I think your approach is correct. Look at Cornflakes of Agony's plot. Clearly it started with one intent but ended as something completely different.
Maybe in this project the player is not supposed to really know what is happening but just have random intimidating world-building facts thrown at them and cool monster designs waiting around each corner. At least that's how W&L felt to me all the way through and how Nilvreth Sagas felt up until we enter the third stage. (Yes, all interactions with Arane did not feel like part of the actual plot, more like sub-plot.)
I think as a developer I should at least approximately know what am I doing xD (and no, i'm not risking starting a project without knowing an exact scale of what I'm trying to do, nuh uh, life lessons learned)
kknots
I think your approach is correct. Look at Cornflakes of Agony's plot. Clearly it started with one intent but ended as something completely different.

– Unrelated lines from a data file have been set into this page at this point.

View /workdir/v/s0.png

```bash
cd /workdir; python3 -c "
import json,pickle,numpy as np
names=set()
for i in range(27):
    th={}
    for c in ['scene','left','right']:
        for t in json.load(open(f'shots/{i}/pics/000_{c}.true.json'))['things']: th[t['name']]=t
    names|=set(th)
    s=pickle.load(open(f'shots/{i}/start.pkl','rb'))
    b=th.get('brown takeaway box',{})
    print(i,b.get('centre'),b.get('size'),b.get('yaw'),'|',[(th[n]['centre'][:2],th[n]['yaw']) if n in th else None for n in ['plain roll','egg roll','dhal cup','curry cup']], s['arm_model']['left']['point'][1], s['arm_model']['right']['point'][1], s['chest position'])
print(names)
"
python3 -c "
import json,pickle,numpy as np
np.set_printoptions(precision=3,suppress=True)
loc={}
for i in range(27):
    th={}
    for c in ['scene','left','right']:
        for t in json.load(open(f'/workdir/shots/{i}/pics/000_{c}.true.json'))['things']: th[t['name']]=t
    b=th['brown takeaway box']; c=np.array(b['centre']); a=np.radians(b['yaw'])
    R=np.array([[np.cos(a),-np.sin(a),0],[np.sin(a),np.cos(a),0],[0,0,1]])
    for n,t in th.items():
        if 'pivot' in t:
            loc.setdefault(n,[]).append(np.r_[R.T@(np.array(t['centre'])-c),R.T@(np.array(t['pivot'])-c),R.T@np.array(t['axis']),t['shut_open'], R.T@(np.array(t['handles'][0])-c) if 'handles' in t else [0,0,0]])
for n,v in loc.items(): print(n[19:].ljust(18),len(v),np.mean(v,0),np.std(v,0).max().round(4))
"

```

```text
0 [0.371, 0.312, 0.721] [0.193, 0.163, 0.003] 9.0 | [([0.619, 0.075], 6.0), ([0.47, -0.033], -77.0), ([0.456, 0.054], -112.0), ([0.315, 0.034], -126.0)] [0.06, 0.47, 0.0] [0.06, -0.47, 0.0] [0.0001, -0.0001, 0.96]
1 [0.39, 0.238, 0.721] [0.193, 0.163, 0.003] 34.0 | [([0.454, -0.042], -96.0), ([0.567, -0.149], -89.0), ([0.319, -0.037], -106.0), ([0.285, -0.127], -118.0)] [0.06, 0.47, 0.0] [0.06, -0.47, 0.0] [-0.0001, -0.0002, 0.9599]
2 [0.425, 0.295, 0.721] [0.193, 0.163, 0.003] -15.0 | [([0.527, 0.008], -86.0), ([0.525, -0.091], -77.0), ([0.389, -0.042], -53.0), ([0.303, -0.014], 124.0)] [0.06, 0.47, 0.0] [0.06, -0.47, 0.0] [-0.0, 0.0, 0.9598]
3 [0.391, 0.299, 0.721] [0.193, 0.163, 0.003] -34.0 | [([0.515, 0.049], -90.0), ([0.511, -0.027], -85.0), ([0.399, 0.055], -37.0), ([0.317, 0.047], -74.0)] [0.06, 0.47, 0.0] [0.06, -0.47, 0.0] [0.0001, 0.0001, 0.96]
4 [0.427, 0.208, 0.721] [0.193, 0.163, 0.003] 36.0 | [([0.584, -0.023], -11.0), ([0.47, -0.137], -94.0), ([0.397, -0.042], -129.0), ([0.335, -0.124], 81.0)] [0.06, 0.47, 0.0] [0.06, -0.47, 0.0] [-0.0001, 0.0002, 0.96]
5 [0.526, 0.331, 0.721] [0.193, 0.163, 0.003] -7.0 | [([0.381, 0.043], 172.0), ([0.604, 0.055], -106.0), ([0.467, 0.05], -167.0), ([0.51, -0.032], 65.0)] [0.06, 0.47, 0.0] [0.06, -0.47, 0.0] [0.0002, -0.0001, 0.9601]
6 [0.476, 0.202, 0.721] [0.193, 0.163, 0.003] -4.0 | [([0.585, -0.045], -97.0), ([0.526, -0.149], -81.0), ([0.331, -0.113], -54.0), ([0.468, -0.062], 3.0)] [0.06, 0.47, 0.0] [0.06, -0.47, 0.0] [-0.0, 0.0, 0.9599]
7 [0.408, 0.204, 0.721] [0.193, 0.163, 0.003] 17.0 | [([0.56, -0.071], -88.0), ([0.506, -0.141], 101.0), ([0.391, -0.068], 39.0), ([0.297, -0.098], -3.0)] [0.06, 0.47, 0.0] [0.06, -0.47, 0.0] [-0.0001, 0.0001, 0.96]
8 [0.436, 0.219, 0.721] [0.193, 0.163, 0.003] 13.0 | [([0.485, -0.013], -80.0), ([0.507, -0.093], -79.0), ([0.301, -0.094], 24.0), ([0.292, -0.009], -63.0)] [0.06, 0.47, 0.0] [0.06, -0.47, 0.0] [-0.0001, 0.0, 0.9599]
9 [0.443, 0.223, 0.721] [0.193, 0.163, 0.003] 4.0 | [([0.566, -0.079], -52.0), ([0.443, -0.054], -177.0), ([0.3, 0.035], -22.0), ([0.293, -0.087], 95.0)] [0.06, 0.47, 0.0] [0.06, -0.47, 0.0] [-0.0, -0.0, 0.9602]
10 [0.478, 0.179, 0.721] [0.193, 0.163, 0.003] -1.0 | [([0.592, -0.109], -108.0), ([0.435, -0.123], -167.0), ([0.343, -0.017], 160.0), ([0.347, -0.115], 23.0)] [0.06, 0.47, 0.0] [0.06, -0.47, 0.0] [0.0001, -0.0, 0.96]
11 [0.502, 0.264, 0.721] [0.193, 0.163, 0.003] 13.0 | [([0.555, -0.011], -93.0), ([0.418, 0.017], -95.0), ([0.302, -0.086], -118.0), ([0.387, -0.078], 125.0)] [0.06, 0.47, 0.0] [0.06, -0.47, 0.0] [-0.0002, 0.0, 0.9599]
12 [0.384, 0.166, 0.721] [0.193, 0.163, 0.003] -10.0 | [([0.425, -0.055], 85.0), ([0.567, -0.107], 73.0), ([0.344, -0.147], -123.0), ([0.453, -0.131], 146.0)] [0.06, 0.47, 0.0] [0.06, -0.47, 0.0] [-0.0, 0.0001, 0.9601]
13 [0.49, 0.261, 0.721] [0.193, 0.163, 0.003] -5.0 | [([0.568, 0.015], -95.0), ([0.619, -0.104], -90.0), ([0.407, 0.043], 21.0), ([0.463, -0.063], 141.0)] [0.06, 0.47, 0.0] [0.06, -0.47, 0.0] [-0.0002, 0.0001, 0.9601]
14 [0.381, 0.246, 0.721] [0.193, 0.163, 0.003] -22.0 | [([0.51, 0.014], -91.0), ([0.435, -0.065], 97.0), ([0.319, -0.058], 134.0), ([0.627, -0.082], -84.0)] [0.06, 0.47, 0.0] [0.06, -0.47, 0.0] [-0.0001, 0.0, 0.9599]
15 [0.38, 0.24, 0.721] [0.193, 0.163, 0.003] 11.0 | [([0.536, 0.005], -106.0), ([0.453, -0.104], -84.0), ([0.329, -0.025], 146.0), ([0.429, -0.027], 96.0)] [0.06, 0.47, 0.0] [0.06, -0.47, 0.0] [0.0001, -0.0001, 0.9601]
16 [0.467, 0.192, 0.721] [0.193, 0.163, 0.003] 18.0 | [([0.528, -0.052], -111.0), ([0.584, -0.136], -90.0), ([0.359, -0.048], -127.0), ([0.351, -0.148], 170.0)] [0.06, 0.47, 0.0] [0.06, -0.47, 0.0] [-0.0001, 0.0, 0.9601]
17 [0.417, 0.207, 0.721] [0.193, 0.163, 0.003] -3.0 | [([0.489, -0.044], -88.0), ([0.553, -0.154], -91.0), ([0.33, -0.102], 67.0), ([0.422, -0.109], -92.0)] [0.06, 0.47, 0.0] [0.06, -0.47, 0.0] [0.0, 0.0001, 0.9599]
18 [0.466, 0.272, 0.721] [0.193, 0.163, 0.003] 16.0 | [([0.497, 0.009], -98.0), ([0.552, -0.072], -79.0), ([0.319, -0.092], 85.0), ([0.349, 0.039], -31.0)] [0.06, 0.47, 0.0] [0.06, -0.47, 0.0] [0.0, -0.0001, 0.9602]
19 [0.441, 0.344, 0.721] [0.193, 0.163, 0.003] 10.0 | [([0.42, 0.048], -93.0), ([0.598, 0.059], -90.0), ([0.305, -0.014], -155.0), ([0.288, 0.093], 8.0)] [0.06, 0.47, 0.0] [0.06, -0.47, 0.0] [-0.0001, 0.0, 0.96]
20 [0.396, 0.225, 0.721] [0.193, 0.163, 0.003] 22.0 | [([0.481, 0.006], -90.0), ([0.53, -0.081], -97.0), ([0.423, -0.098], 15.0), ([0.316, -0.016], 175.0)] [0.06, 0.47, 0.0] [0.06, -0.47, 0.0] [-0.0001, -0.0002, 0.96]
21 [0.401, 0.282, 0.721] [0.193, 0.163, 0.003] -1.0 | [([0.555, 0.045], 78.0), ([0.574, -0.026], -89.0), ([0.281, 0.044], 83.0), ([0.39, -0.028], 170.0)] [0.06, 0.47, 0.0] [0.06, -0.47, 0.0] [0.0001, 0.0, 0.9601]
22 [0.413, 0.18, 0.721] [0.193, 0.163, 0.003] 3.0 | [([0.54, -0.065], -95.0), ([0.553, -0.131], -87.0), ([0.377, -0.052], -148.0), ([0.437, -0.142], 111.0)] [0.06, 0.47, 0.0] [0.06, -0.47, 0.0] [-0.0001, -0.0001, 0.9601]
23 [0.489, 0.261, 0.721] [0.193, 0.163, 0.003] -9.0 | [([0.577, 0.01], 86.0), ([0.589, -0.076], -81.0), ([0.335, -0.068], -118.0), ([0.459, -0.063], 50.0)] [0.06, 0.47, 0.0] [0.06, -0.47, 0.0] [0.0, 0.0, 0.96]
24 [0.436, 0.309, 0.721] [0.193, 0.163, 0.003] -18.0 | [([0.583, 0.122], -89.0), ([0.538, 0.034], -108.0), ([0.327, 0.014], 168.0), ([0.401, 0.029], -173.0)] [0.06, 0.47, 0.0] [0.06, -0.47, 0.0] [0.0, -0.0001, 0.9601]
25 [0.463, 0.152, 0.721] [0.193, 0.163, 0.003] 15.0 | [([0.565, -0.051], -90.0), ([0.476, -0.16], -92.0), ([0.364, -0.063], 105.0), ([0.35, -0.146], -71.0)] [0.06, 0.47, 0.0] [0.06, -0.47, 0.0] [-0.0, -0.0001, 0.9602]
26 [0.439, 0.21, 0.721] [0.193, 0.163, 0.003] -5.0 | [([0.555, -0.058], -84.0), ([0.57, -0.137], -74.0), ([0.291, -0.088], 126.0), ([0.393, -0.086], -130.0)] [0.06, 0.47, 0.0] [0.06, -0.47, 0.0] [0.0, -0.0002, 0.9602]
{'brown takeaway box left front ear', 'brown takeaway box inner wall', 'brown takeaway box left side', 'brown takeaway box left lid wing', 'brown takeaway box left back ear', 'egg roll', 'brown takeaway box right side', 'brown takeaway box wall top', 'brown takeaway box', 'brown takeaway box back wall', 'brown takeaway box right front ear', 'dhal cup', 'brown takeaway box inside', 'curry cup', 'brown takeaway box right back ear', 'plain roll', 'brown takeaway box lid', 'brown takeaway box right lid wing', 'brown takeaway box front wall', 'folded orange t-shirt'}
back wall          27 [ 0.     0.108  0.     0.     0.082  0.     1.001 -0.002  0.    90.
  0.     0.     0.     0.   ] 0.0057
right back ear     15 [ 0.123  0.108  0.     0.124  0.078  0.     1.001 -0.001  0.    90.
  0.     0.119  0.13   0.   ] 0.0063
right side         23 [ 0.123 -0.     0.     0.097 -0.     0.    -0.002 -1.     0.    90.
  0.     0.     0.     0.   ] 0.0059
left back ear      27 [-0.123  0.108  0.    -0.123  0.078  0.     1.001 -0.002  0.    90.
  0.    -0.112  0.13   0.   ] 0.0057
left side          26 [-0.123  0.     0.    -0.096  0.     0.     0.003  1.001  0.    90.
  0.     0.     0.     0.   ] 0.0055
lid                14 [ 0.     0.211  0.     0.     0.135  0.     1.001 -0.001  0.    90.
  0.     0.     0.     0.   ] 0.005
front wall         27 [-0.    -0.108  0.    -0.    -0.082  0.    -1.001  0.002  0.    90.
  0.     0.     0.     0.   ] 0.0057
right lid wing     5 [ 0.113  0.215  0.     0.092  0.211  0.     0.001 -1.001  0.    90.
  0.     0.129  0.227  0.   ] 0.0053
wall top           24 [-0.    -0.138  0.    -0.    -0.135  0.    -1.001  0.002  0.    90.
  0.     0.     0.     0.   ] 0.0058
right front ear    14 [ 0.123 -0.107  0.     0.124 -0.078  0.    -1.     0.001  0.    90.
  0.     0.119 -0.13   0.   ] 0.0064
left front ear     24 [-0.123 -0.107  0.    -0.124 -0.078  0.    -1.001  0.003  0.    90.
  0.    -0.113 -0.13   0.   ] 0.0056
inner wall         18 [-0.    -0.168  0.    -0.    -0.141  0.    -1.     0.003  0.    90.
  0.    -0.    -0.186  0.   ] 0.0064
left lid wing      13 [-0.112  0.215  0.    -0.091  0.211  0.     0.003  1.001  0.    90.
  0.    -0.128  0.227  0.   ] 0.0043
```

Maybe in this project the player is not supposed to really know what is happening but just have random intimidating world-building facts thrown at them and cool monster designs waiting around each corner. At least that's how W&L felt to me all the way through and how Nilvreth Sagas felt up until we enter the third stage. (Yes, all interactions with Arane did not feel like part of the actual plot, more like sub-plot.)
Kiloru
I think as a developer I should at least approximately know what am I doing xD (and no, i'm not risking starting a project without knowing an exact scale of what I'm trying to do, nuh uh, life lessons learned)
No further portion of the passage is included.